#!/usr/bin/env python
# coding: utf-8

# <div align="right">Peter Norvig</div>
# 
# # A Chaos Game with Triangles
# 
# John D. Cook [proposed](https://www.johndcook.com/blog/2017/07/08/the-chaos-game-and-the-sierpinski-triangle/) an interesting "game" from the book *[Chaos and Fractals](https://smile.amazon.com/Chaos-Fractals-New-Frontiers-Science/dp/0387202293)*: start at a vertex of an equilateral triangle. Then move to a new point halfway between the current point and one of the three vertexes of the triangle, chosen at random. Repeat to create *N* points, and plot them. What do you get? 
# 
# I'll refactor Cook's code a bit and then we'll see:

# In[1]:


import matplotlib.pyplot as plt
import random

def random_walk(vertexes, N):
    "Walk halfway from current point towards a random vertex; repeat for N points."
    points = [random.choice(vertexes)]
    for _ in range(N-1):
        points.append(midpoint(points[-1], random.choice(vertexes)))
    return points

def show_walk(vertexes, N=5000):
    "Walk halfway towards a random vertex for N points; show reults."
    Xs, Ys = transpose(random_walk(vertexes, N))
    Xv, Yv = transpose(vertexes)
    plt.plot(Xs, Ys, 'r.')
    plt.plot(Xv, Yv, 'bs', clip_on=False)
    plt.gca().set_aspect('equal')
    plt.gcf().set_size_inches(9, 9)
    plt.axis('off')
    plt.show()
    
def midpoint(p, q): return ((p[0] + q[0])/2, (p[1] + q[1])/2)

def transpose(matrix): return zip(*matrix)

triangle = ((0, 0), (0.5, (3**0.5)/2), (1, 0))


# In[2]:


show_walk(triangle, 20)


# OK, the first 20 points don't tell me much.

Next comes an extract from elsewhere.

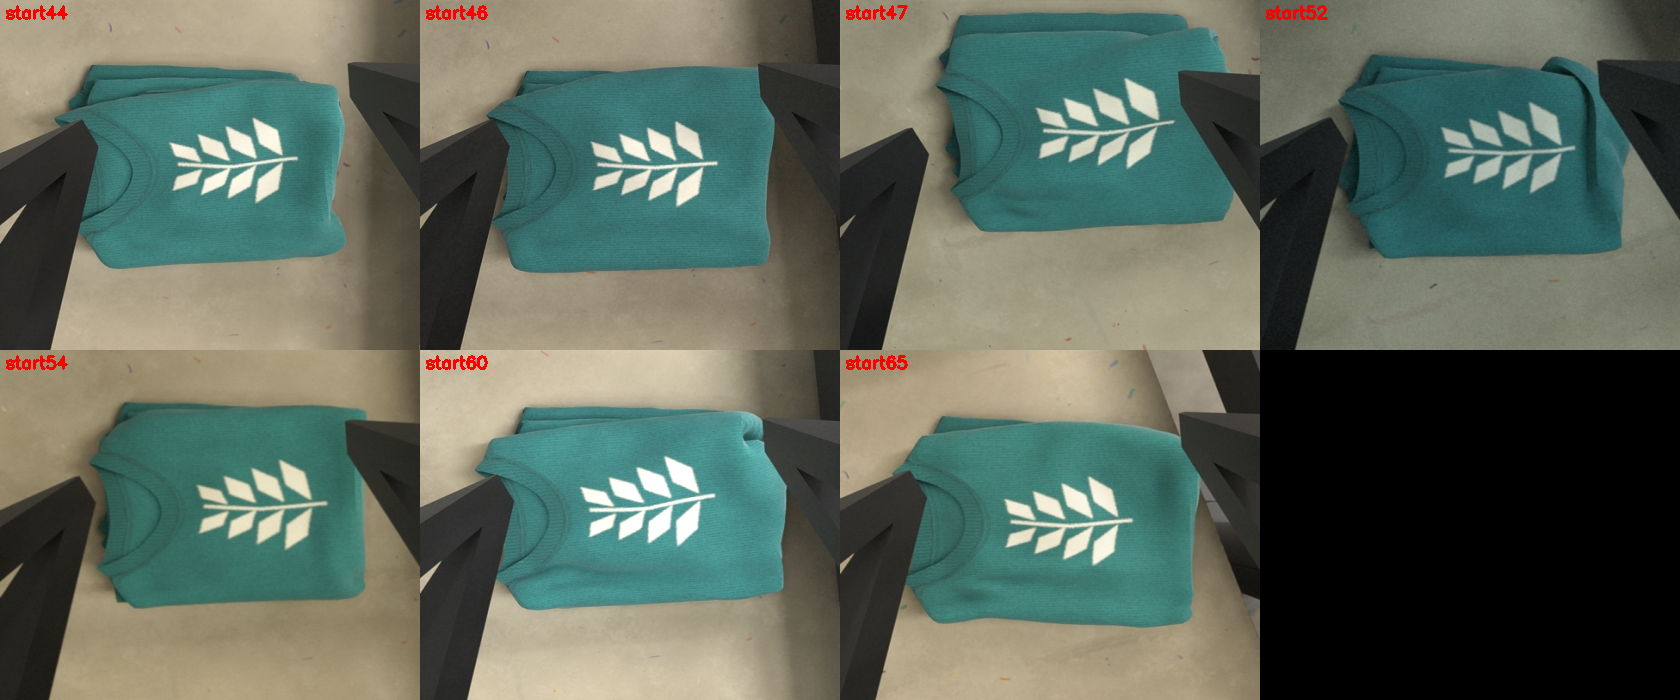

What if I try 20,000 points?

# In[3]:


show_walk(triangle, 20000)


# Wow! The [Sierpinski Triangle](https://en.wikipedia.org/wiki/Sierpinski_triangle)! 
# What happens if we start with a different set of vertexes, like a square?

# In[4]:


square = ((0, 0), (0, 1), (1, 0), (1, 1))

show_walk(square)


# There doesn't seem to be any structure there. Let's try again to make sure:

# In[5]:


show_walk(square, 20000)


# I'm still not seeing anything but random points. How about a right triangle?

# In[6]:


right_triangle = ((0, 0), (0, 1), (1, 0))

show_walk(right_triangle, 20000)


# We get a squished Serpinski triangle. How about a pentagon? (I'm lazy so I had Wolfram Alpha [compute the vertexes](https://www.wolframalpha.com/input/?i=vertexes+of+regular+pentagon).)

# In[7]:


pentagon = ((0.5, -0.688), (0.809, 0.262), (0., 0.850), (-0.809, 0.262), (-0.5, -0.688))

show_walk(pentagon)


# To clarify, let's try again with different numbers of points:

# In[8]:


show_walk(pentagon, 10000)


# In[9]:


show_walk(pentagon, 20000)


# I definitely see a central hole, and five secondary holes surrounding that, and then, maybe 15 holes surrounding those? Or maybe not 15; hard to tell. Is a "Sierpinski Pentagon" a thing? I hadn't heard of it but a [quick search](https://www.google.com/search?q=sierpinski+pentagon) reveals that yes indeed, it is [a thing](http://ecademy.agnesscott.edu/~lriddle/ifs/pentagon/sierngon.htm), and it does have 15 holes surrounding the 5 holes. Let's try the hexagon:

# In[10]:


hexagon = ((0.5, -0.866), (1, 0), (0.5, 0.866), (-0.5, 0.866), (-1, 0), (-0.5, -0.866))

show_walk(hexagon)


# In[11]:


show_walk(hexagon, 20000)


# You can see a little of the six-fold symmetry, but it is not as clear as the triangle and pentagon.